09 October, 2005

The Walk

She closed her eyes. The train rocked and the morning sun warmed her through the window glass. The aroma of coffee met her nose, even though the coffee she held in her hands was everything but aromatic. It was the idea of good coffee that excited her senses.

Now she strolls through the castle park, stepping lightly over the soft ground. She breathes deeply and the tender aroma of coffee blends with the sharp odor of fallen vegetation flooding the park in the dampness of early morning, before the late-summer rays of sunlight, aided by their ally, causing with its light breath the leaves to dance, smuggle themselves through the thick crowns of the century-old oaks.

She draws in the energy of the nature surrounding her, the oxygen which the plants release from themselves, that byproduct of their life-giving relationship with the light of the sun. It floods through her body, presses into her, causes each of her cells to pulse, giving birth to a feeling of absolute and infinite energy. She tears her mouth open wide, as if to scream, and swallows the tiny, unseen particles with her ovally formed lips.

“Stop it” - the light resistance of the wind tears her out of her inner ecstasy. The flow of energy slows. The pulse becomes a slight shudder. The cool, airy breath of the wind that climbs over her arms to her neck emits a pleasant, exhilarating warmth, like the touch of a tender hand of someone dear. She closes her eyes to surrender unconditionally to the feeling of complete security. But the cool breeze weakens, the air around her becomes increasingly heavy, suffocating. The round, light particles of oxygen combine in a fateful liaison with the carbonmonoxyde. She glances to all sides: people, cars, the city - she has left the park.

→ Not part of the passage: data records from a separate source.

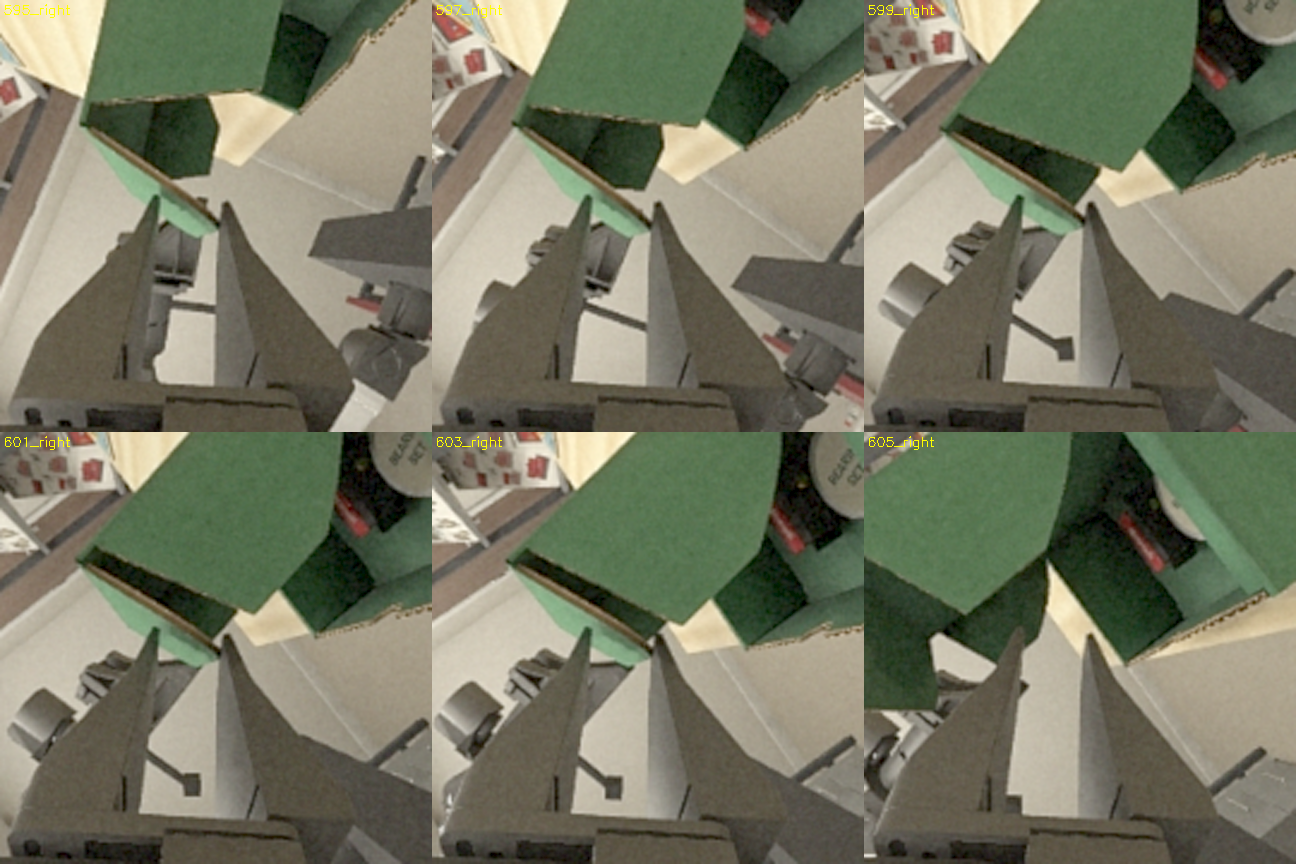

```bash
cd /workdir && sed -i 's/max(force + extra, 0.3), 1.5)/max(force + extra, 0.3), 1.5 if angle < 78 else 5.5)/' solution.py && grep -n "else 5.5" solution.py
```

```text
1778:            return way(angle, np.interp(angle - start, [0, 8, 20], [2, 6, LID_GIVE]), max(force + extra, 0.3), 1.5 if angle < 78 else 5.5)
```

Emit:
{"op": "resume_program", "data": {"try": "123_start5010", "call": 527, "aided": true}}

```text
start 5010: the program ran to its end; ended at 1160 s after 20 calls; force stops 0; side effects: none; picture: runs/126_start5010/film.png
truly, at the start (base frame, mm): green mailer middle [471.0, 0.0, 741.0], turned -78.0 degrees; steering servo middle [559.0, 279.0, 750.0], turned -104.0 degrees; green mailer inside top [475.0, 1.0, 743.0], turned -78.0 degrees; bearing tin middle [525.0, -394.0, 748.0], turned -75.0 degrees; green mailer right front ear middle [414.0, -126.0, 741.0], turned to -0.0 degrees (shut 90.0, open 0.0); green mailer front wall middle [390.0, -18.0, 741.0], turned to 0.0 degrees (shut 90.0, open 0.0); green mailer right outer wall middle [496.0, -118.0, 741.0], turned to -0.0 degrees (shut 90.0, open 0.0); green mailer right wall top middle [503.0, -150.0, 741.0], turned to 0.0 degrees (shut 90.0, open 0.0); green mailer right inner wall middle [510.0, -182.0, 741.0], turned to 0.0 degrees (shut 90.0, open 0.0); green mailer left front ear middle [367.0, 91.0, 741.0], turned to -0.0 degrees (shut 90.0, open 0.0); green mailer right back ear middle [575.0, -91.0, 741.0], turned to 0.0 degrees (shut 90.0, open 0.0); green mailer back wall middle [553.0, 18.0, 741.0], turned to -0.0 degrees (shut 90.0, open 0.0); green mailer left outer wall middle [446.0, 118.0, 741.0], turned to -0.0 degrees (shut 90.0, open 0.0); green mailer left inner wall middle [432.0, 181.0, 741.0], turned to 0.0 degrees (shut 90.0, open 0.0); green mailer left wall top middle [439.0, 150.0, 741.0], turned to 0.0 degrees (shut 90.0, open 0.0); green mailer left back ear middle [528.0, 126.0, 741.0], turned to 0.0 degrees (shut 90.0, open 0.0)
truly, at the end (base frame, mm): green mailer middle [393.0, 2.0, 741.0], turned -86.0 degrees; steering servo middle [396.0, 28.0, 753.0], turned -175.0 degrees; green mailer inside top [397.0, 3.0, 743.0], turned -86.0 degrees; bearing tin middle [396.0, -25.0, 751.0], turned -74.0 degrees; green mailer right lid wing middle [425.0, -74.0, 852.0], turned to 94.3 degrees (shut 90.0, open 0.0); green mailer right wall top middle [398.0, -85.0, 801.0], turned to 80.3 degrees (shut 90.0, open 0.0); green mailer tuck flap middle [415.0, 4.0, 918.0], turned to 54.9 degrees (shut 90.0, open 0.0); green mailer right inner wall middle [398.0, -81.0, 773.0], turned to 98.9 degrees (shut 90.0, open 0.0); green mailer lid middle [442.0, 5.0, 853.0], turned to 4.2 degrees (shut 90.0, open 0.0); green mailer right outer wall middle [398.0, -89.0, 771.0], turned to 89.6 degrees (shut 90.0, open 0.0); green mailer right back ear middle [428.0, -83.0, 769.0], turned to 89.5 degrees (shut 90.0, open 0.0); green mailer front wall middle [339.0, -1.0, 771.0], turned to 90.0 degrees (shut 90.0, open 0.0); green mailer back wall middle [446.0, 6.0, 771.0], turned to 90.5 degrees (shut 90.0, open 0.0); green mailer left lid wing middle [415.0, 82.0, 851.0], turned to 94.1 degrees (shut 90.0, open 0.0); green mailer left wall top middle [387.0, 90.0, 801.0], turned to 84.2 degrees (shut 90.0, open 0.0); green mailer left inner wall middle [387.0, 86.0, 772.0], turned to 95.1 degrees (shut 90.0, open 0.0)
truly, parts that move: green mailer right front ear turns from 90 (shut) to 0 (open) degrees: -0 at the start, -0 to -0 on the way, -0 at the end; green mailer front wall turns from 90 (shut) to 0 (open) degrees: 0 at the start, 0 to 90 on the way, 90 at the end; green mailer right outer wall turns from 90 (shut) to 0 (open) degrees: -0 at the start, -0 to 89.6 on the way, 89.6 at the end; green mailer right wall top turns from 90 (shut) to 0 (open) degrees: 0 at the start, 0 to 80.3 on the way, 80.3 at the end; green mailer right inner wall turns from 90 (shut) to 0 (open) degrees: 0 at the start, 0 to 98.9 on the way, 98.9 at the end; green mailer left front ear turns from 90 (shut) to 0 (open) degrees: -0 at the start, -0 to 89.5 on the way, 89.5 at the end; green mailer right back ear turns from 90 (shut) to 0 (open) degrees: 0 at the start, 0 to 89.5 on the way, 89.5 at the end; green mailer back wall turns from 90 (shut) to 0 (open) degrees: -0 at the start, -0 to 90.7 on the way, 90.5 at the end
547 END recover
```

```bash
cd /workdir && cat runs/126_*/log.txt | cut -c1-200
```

The feeling that accompanies the separation with a lover overcame her suddenly… She opened the eyes.

“Were you having a nice dream?” –she hadn’t as yet noticed the man who now smiled at her. “Yes, I was.” - glance to the window. She’d missed her stop… “Thanks to you I’ve missed my stop. It was so lovely, watching you dream.” he said, smiling at her.

2 comments:

Anonymous said...

Not bad! Only one thing was bothering me a bit. You should keep everything in th same tense. The first paragraph is past tense, and the rest is present active.

Other than that, not bad.

The banned Gift-Giver said...

Clublint: Thank you for the nice comment & yes, the stories will be about people I see in subways, trains etc. Sometimes they are real, sometimes just an idea but the inspiration comes almost everytime during a journey.

Frank: I intended it to be this way to differentiate the dream from the reality but also i see what you mean. Thank you too for your insight.